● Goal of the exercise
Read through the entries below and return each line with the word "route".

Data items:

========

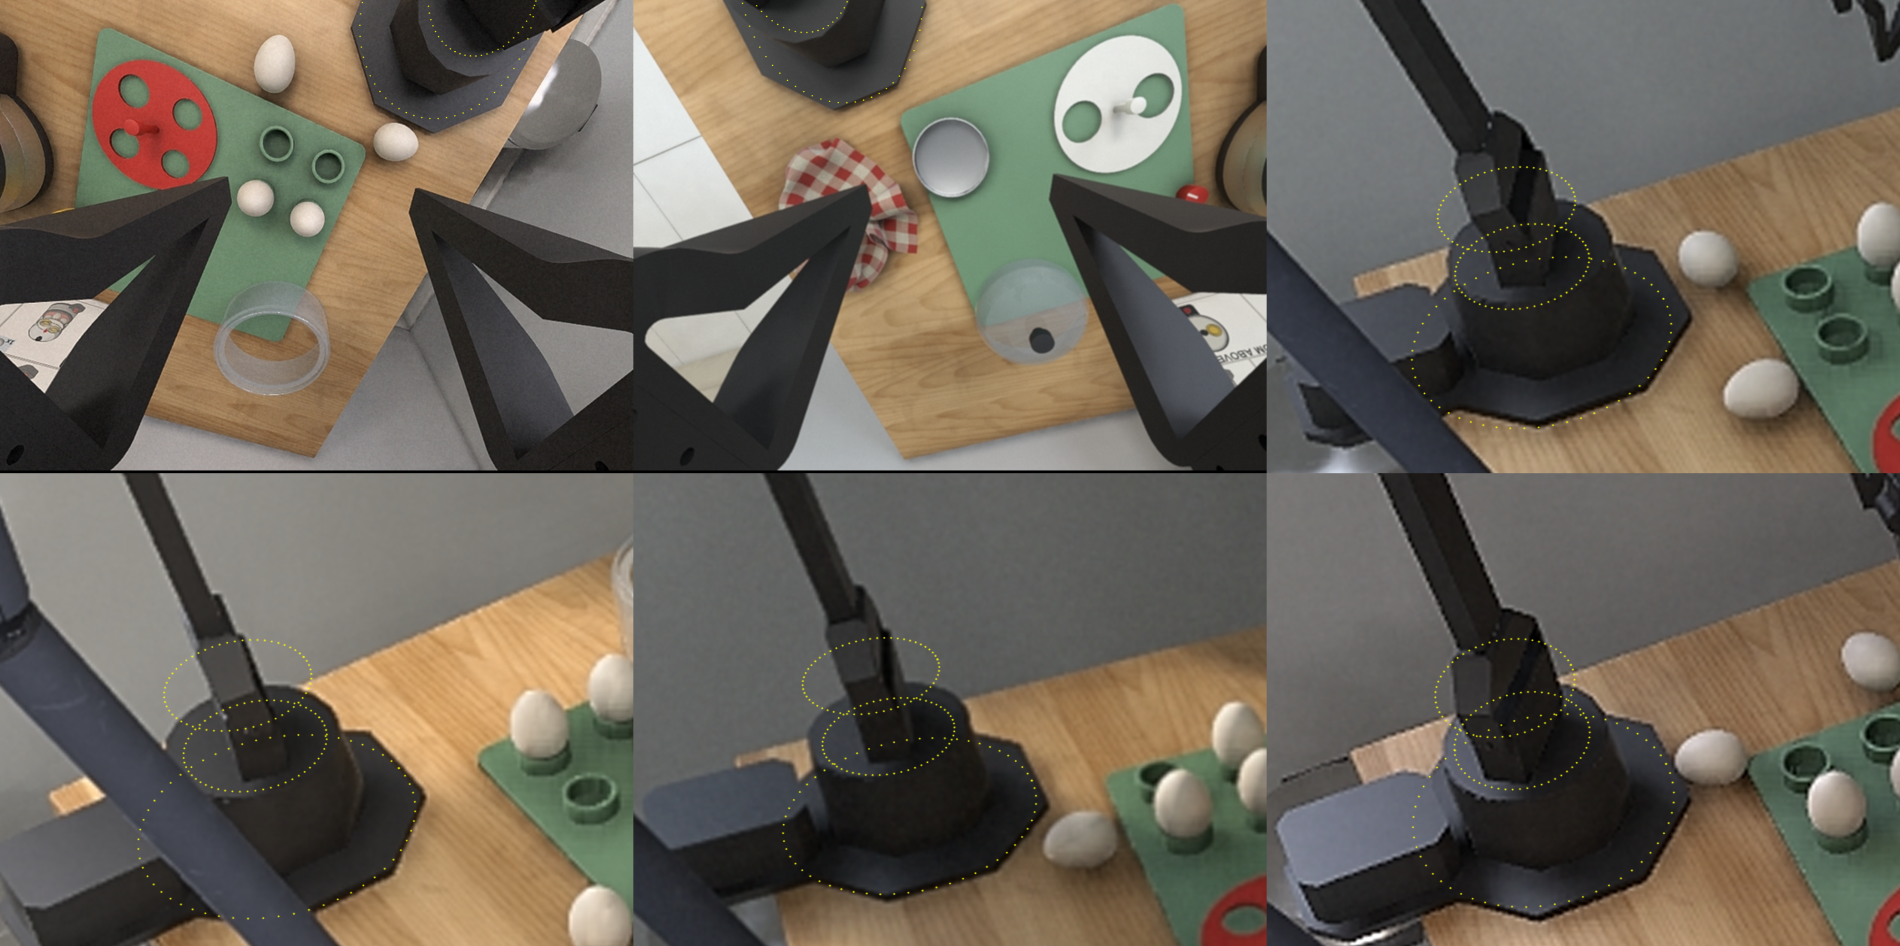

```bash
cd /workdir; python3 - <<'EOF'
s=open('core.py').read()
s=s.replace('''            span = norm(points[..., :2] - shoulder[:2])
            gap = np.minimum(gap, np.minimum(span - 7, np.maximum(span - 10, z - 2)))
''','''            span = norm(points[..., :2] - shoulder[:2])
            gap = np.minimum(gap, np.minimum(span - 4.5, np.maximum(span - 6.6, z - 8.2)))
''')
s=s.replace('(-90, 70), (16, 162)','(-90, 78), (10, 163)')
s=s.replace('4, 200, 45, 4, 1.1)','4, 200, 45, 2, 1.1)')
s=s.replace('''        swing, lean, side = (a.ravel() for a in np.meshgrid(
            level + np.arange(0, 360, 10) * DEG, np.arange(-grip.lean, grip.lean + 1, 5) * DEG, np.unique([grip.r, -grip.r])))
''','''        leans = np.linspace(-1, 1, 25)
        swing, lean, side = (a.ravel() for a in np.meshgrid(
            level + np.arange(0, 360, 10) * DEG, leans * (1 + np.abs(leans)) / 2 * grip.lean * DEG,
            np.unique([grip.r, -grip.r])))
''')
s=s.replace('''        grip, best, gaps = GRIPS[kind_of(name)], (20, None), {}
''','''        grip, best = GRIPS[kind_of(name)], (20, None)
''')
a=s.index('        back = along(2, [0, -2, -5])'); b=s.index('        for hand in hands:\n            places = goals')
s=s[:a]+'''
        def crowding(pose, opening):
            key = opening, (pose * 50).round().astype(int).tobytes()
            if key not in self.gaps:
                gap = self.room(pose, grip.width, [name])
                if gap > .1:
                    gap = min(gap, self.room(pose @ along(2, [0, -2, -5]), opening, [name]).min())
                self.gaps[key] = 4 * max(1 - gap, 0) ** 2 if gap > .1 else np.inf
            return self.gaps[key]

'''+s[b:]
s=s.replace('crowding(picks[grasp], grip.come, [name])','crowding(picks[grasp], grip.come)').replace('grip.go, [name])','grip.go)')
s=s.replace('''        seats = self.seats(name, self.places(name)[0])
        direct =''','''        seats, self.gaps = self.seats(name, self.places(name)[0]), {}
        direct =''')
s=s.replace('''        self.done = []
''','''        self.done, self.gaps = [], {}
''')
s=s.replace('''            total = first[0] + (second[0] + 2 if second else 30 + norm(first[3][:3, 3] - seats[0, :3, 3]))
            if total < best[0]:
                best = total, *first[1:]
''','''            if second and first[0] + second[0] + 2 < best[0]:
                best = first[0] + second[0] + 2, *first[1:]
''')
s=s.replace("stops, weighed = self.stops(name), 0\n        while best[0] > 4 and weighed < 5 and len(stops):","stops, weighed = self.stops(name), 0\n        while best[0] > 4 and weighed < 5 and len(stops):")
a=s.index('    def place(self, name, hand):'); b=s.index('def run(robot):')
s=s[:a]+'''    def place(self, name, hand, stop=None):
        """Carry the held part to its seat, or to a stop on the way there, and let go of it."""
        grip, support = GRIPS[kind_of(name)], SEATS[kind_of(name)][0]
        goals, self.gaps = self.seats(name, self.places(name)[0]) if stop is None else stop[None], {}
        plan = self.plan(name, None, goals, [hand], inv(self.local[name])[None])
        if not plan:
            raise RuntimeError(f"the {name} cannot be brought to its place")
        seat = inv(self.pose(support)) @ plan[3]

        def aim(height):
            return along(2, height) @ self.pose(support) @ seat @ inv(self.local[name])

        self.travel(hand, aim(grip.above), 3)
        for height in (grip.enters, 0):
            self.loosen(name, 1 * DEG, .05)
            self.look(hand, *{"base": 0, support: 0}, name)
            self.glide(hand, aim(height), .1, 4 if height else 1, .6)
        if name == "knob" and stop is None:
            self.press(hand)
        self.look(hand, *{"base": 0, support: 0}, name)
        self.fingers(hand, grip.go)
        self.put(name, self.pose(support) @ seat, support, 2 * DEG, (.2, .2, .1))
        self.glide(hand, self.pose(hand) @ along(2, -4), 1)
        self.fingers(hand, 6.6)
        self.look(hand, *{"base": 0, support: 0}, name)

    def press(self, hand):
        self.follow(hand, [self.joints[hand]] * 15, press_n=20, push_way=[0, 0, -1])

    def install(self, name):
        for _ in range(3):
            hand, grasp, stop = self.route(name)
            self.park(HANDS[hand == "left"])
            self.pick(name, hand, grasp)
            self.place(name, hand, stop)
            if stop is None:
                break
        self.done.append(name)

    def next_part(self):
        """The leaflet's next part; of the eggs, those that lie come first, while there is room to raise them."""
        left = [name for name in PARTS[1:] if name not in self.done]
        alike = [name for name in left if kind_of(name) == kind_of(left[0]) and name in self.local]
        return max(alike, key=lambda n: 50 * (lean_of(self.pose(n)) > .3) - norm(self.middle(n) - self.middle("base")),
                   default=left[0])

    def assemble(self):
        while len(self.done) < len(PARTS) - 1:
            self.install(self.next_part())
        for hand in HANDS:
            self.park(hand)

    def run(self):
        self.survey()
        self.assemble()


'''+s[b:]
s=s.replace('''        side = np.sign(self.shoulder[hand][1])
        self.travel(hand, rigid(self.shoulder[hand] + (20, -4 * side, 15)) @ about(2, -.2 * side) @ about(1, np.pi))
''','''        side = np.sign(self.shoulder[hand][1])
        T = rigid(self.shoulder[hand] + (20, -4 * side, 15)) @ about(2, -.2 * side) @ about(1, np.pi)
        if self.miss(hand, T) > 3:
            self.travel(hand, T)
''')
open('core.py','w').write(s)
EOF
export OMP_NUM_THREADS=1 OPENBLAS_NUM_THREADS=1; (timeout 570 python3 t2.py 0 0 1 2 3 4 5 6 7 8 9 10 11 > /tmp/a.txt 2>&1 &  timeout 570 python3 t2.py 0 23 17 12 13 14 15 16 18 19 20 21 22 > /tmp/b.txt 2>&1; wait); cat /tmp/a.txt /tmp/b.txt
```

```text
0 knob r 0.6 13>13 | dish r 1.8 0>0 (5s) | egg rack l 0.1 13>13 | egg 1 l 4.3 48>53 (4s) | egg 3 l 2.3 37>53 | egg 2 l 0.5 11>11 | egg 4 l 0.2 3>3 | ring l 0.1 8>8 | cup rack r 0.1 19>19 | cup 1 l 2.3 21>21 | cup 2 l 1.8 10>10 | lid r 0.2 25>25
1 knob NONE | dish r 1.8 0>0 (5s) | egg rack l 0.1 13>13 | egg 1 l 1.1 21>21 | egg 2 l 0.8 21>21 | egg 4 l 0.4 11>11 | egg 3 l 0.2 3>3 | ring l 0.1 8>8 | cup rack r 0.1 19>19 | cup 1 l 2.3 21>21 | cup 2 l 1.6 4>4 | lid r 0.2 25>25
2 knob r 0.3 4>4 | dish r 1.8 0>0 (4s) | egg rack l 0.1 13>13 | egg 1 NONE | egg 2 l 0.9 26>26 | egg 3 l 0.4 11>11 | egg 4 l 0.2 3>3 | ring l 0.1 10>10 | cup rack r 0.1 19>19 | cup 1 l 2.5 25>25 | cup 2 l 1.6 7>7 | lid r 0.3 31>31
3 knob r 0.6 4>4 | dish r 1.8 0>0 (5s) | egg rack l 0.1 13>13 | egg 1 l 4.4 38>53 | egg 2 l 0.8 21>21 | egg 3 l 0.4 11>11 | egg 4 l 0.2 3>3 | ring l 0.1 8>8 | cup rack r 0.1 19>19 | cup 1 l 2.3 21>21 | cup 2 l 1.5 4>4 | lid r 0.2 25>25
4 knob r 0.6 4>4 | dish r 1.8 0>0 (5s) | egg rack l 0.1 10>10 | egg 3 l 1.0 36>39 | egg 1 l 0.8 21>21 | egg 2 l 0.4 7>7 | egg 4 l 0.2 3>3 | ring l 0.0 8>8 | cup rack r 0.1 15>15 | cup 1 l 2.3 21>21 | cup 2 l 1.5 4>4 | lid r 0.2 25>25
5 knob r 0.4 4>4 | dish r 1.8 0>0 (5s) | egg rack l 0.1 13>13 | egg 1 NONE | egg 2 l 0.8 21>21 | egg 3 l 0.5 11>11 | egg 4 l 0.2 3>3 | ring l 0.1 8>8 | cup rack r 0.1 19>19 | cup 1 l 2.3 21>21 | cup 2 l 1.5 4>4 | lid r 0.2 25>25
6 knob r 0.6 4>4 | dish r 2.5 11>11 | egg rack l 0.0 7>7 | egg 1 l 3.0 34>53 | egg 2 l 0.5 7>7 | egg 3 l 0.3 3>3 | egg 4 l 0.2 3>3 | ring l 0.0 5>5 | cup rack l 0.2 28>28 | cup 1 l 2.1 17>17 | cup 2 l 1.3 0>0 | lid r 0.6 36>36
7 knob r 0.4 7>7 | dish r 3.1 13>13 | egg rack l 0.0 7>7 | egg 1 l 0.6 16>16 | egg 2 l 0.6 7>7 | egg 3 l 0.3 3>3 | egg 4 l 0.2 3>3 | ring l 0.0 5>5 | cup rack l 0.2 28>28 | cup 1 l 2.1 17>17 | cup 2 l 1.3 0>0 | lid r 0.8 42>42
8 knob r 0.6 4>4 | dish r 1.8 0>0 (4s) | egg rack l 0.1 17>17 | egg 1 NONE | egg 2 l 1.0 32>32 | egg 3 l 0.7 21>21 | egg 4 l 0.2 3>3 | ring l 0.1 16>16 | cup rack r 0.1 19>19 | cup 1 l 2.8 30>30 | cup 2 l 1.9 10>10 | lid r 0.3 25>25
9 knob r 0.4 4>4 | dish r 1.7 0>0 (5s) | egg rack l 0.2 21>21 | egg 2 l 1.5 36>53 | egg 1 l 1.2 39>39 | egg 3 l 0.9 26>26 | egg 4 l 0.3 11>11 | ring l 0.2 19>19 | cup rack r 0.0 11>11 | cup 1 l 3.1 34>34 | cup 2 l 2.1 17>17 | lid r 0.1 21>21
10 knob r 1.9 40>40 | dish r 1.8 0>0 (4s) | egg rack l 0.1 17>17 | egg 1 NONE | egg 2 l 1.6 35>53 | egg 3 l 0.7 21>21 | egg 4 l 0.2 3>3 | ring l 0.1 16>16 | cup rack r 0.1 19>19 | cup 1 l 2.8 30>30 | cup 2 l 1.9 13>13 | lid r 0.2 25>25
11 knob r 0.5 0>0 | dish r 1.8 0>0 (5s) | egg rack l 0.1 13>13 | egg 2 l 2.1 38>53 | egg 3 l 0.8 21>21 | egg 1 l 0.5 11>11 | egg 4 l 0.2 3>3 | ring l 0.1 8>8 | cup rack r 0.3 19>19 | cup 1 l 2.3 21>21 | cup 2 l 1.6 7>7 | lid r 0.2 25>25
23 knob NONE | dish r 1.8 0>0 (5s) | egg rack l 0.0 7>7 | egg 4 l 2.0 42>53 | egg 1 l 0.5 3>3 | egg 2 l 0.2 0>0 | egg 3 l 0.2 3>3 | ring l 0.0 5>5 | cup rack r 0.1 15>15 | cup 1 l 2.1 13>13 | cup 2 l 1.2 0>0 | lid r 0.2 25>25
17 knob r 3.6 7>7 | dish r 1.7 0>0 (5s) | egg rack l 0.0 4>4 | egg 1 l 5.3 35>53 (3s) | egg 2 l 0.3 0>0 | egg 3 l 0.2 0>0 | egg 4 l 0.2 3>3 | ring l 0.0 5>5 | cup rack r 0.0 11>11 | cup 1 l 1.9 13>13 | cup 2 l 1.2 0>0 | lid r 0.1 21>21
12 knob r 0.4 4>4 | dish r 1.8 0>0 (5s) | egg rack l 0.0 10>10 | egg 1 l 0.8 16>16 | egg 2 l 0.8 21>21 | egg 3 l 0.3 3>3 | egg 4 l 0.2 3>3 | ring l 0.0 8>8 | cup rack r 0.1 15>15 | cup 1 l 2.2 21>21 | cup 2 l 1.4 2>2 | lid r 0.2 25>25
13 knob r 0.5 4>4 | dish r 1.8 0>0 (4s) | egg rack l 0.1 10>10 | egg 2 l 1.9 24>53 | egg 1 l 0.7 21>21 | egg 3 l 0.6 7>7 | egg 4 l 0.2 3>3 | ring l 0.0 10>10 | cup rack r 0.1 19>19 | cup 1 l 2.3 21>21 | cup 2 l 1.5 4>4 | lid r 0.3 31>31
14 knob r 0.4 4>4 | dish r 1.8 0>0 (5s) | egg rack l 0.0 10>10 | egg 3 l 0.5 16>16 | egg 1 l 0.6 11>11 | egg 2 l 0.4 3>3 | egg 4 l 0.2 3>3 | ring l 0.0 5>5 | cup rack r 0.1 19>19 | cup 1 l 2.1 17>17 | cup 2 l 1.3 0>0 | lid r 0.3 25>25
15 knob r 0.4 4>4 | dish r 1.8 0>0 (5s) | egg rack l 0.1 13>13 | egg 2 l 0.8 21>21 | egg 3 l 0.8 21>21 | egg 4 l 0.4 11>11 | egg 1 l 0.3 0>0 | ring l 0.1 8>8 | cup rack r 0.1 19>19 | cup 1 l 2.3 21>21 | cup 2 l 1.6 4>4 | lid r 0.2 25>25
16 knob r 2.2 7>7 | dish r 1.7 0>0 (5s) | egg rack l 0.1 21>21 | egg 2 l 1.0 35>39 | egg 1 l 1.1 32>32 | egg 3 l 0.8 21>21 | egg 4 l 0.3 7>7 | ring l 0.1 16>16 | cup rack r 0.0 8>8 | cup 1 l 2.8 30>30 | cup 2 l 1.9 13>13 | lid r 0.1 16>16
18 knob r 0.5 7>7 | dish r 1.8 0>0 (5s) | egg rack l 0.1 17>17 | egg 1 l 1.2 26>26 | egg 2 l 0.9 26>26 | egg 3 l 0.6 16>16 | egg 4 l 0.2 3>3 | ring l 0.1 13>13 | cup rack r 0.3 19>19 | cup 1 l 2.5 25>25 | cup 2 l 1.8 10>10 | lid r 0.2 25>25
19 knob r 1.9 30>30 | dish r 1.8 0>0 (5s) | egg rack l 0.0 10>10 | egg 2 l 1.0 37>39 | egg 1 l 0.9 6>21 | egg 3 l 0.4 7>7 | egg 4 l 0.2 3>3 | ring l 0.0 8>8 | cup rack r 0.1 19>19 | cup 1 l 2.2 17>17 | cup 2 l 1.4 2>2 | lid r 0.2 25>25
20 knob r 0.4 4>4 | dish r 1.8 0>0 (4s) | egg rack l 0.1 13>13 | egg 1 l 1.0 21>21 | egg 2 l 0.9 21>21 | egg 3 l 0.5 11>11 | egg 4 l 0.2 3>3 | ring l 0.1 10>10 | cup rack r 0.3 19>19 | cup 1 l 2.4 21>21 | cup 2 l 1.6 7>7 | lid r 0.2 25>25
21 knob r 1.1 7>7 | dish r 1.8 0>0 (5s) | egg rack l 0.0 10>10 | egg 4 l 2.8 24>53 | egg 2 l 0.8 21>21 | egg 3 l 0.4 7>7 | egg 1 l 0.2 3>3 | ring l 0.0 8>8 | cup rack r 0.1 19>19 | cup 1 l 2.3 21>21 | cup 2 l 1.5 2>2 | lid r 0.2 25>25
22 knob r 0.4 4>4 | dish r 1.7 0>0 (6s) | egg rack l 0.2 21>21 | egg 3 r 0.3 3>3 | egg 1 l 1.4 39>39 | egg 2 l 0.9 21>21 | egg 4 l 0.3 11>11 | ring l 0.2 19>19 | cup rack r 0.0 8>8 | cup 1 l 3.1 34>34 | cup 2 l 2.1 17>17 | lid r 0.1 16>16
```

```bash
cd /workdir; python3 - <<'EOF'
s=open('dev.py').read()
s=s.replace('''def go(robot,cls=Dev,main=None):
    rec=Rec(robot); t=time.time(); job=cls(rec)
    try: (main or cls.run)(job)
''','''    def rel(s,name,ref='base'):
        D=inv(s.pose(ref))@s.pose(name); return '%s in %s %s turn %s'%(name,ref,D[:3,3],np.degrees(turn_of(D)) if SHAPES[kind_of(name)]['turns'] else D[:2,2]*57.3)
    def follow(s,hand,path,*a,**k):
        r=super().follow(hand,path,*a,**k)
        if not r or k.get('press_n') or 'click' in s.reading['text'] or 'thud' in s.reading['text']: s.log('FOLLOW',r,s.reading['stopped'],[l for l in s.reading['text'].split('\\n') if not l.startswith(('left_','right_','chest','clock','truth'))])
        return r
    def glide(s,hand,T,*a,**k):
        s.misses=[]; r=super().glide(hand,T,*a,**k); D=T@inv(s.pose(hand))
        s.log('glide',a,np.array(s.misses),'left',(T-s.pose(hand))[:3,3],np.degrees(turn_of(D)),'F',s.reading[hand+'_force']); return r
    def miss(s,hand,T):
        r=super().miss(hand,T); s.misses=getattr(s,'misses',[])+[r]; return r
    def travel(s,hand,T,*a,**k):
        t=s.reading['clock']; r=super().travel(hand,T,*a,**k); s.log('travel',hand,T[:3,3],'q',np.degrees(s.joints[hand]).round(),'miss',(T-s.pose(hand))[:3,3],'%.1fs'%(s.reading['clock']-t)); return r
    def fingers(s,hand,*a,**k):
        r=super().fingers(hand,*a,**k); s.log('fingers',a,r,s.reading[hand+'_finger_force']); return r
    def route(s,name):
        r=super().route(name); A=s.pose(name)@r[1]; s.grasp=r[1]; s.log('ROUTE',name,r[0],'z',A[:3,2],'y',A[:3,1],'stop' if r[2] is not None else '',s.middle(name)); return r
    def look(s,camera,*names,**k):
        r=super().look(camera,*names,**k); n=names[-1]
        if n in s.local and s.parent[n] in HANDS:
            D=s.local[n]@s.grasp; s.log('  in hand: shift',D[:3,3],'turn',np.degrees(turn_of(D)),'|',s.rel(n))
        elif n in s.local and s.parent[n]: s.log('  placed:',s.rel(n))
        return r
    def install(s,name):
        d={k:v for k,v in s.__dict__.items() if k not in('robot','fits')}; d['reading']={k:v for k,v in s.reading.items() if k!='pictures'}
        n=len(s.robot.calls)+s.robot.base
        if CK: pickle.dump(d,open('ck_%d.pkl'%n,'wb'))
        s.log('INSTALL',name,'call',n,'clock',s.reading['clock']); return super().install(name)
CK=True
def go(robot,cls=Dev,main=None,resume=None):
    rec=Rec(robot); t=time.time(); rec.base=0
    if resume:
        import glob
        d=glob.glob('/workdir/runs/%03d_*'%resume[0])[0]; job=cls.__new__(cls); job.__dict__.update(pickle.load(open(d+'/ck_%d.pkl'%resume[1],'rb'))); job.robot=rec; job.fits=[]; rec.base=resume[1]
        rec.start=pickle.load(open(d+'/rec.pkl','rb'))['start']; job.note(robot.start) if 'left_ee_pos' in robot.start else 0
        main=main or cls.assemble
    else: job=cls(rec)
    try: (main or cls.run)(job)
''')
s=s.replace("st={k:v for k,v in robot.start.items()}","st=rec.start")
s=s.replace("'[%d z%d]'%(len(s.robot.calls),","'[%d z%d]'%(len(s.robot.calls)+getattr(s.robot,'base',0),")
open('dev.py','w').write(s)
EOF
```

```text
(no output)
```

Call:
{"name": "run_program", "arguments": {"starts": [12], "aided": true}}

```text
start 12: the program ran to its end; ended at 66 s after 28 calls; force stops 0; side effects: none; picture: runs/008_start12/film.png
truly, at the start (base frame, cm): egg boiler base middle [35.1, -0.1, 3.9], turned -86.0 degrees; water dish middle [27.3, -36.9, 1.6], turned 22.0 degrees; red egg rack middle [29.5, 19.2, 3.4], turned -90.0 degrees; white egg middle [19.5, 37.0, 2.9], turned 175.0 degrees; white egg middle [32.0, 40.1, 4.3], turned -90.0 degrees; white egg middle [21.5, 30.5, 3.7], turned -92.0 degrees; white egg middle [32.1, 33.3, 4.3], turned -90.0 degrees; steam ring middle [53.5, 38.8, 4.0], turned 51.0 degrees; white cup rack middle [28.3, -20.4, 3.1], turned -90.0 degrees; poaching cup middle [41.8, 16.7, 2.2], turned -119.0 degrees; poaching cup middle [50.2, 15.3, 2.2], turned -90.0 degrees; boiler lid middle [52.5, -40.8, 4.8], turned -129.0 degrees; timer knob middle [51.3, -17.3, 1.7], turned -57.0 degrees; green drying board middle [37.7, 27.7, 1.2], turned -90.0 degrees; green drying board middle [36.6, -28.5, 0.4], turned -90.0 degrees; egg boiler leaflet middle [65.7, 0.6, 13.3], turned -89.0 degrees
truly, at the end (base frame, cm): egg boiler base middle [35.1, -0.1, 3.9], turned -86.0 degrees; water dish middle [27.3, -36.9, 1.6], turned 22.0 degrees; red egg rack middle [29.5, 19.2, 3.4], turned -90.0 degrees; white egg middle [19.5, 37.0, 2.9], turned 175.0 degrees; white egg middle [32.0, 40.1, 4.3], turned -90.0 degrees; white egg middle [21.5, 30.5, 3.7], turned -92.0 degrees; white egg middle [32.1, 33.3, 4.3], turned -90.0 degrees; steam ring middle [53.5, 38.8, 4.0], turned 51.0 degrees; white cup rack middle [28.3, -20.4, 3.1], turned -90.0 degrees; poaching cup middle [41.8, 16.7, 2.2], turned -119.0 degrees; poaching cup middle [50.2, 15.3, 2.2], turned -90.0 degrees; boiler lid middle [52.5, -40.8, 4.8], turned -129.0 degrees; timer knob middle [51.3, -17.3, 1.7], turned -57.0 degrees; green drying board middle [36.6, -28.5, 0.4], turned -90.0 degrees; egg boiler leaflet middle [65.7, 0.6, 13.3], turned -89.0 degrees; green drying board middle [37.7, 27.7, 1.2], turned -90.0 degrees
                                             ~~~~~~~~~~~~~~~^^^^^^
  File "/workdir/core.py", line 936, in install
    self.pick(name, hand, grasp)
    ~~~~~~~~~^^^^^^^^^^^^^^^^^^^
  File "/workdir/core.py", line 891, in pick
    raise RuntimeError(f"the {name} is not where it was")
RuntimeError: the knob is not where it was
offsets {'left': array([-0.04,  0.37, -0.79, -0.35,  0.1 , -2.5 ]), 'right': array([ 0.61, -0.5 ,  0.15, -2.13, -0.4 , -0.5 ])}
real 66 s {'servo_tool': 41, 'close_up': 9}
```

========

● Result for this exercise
            hand, grasp, stop = self.route(name)
    def route(s,name):
        r=super().route(name); A=s.pose(name)@r[1]; s.grasp=r[1]; s.log('ROUTE',name,r[0],'z',A[:3,2],'y',A[:3,1],'stop' if r[2] is not None else '',s.middle(name)); return r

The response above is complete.